How One Farm is Harnessing Waste to Improve Soil Health and Put the Best Mushrooms on Your Pizza
The growers at Mother Earth Organic Mushrooms are part of an awesome cycle of care
By Ryan Riddle, MS
When you take a bite of a hot slice of California Pizza Kitchen’s Mushroom and Green Onion pizza, you’re surely not thinking of mushroom farms, organic soil and sustainability.
Next time, perhaps you will.
What you might not know is that those mushrooms, and the farmers who grow them at the Pennsylvania-based Mother Earth Organic Mushrooms, are part of an awesome cycle of care that supports organic farms throughout the East Coast. Nestlé values the farm’s high-quality mushrooms, their rich flavor and the nutritional boost they provide — but we also seek out partners like Mother Earth to create shared value that goes beyond the products we create.

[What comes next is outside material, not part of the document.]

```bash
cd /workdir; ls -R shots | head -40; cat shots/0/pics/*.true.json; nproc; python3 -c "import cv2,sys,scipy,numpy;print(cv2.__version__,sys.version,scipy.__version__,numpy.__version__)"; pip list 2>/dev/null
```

Meghan Klotzbach, part of the sixth-generation of her family to grow mushrooms at Mother Earth, explained the cycle begins with developing a compost that the mushrooms will be grown in. The compost consists of waste materials from other farms, such as hay, straw, cottonseed hulls, corncobs, chicken litter and horse manure.
Developing this compost, called a substrate, benefits farmers, helps to decrease landfill use and produces healthy, tasty mushrooms.
“We’re paying them for waste materials, giving them added income so they can keep growing their business, and keeping waste out of the landfill,” she said.